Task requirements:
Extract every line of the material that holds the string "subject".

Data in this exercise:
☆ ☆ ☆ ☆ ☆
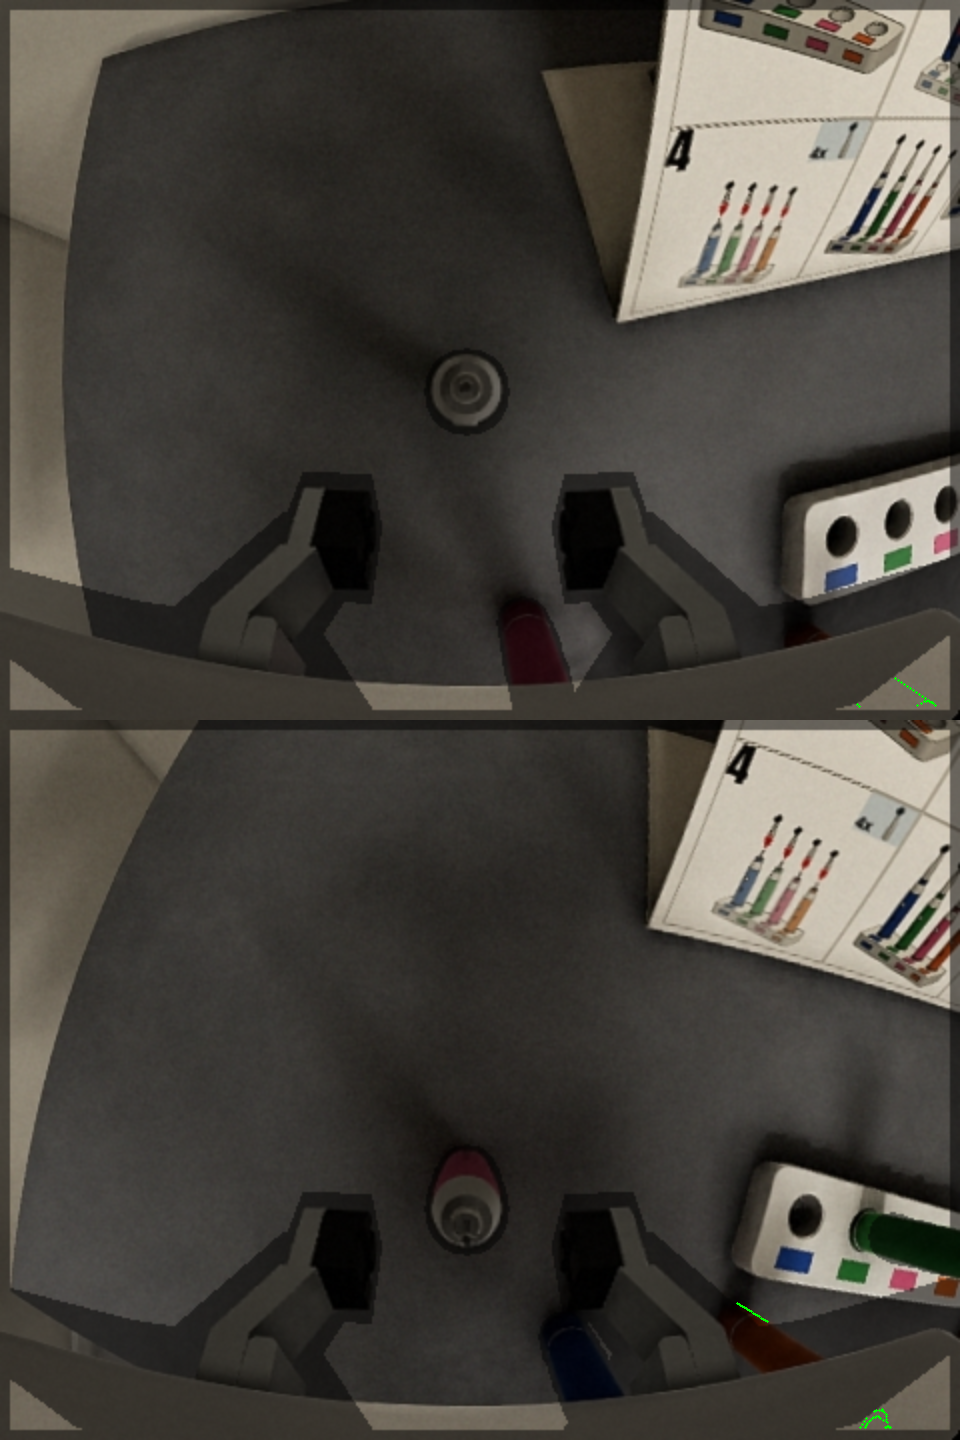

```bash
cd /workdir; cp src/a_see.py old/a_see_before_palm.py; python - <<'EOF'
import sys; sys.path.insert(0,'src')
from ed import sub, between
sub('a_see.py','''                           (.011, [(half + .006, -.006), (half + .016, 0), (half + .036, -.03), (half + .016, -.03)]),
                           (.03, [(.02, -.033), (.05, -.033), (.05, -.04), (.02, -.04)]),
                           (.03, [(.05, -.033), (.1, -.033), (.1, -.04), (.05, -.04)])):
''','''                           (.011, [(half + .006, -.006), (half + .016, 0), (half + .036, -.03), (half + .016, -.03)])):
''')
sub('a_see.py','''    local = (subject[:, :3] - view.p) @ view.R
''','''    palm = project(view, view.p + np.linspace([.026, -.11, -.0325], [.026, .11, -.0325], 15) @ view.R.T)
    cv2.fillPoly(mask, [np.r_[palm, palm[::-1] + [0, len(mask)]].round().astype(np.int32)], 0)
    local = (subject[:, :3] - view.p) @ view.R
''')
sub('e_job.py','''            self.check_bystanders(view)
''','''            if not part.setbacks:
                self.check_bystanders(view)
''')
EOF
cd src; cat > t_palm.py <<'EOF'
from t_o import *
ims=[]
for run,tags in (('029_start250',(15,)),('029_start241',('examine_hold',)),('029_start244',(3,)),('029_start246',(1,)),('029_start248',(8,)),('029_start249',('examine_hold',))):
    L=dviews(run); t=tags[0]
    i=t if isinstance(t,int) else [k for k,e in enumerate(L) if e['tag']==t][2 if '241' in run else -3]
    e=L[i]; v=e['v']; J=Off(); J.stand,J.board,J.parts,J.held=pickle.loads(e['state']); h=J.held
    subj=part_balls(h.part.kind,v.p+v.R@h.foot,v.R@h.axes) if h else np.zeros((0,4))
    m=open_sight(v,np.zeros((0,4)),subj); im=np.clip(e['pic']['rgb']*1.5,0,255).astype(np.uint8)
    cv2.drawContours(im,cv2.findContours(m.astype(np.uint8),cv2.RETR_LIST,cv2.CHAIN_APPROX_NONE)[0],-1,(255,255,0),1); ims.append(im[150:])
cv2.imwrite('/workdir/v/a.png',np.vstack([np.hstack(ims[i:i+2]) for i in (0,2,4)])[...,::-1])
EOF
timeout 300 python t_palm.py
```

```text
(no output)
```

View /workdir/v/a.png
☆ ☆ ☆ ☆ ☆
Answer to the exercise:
sub('a_see.py','''    local = (subject[:, :3] - view.p) @ view.R
    local = (subject[:, :3] - view.p) @ view.R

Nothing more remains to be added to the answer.